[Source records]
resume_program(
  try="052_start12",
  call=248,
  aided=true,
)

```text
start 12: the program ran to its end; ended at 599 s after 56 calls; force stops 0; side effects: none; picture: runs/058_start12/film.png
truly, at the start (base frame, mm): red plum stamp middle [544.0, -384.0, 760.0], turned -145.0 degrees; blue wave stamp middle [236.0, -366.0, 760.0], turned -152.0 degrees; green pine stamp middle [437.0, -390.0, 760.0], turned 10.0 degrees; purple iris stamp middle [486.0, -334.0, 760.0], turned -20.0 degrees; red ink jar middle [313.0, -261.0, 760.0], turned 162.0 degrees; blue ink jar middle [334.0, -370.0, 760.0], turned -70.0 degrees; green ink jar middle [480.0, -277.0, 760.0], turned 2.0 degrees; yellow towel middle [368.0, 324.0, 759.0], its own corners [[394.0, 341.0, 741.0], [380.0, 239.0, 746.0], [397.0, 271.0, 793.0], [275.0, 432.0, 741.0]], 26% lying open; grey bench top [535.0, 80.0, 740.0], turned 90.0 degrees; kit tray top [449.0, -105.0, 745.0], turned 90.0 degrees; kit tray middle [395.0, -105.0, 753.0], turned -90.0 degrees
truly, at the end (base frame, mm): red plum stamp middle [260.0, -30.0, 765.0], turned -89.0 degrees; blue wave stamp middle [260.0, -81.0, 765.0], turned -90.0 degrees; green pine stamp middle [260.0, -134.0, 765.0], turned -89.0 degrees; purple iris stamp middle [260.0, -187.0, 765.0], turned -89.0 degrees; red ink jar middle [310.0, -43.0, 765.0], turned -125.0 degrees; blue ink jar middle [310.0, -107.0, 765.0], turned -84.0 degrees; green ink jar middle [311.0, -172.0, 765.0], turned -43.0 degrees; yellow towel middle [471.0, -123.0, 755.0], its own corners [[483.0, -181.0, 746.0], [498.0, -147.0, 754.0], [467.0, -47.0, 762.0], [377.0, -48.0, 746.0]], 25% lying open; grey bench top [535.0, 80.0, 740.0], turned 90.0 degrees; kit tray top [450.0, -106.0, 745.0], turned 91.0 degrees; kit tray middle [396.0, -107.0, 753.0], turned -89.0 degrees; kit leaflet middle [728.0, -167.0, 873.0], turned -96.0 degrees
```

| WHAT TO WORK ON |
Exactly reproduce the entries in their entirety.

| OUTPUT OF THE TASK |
resume_program(
  try="052_start12",
  call=248,
  aided=true,
)

```text
start 12: the program ran to its end; ended at 599 s after 56 calls; force stops 0; side effects: none; picture: runs/058_start12/film.png
truly, at the start (base frame, mm): red plum stamp middle [544.0, -384.0, 760.0], turned -145.0 degrees; blue wave stamp middle [236.0, -366.0, 760.0], turned -152.0 degrees; green pine stamp middle [437.0, -390.0, 760.0], turned 10.0 degrees; purple iris stamp middle [486.0, -334.0, 760.0], turned -20.0 degrees; red ink jar middle [313.0, -261.0, 760.0], turned 162.0 degrees; blue ink jar middle [334.0, -370.0, 760.0], turned -70.0 degrees; green ink jar middle [480.0, -277.0, 760.0], turned 2.0 degrees; yellow towel middle [368.0, 324.0, 759.0], its own corners [[394.0, 341.0, 741.0], [380.0, 239.0, 746.0], [397.0, 271.0, 793.0], [275.0, 432.0, 741.0]], 26% lying open; grey bench top [535.0, 80.0, 740.0], turned 90.0 degrees; kit tray top [449.0, -105.0, 745.0], turned 90.0 degrees; kit tray middle [395.0, -105.0, 753.0], turned -90.0 degrees
truly, at the end (base frame, mm): red plum stamp middle [260.0, -30.0, 765.0], turned -89.0 degrees; blue wave stamp middle [260.0, -81.0, 765.0], turned -90.0 degrees; green pine stamp middle [260.0, -134.0, 765.0], turned -89.0 degrees; purple iris stamp middle [260.0, -187.0, 765.0], turned -89.0 degrees; red ink jar middle [310.0, -43.0, 765.0], turned -125.0 degrees; blue ink jar middle [310.0, -107.0, 765.0], turned -84.0 degrees; green ink jar middle [311.0, -172.0, 765.0], turned -43.0 degrees; yellow towel middle [471.0, -123.0, 755.0], its own corners [[483.0, -181.0, 746.0], [498.0, -147.0, 754.0], [467.0, -47.0, 762.0], [377.0, -48.0, 746.0]], 25% lying open; grey bench top [535.0, 80.0, 740.0], turned 90.0 degrees; kit tray top [450.0, -106.0, 745.0], turned 91.0 degrees; kit tray middle [396.0, -107.0, 753.0], turned -89.0 degrees; kit leaflet middle [728.0, -167.0, 873.0], turned -96.0 degrees
```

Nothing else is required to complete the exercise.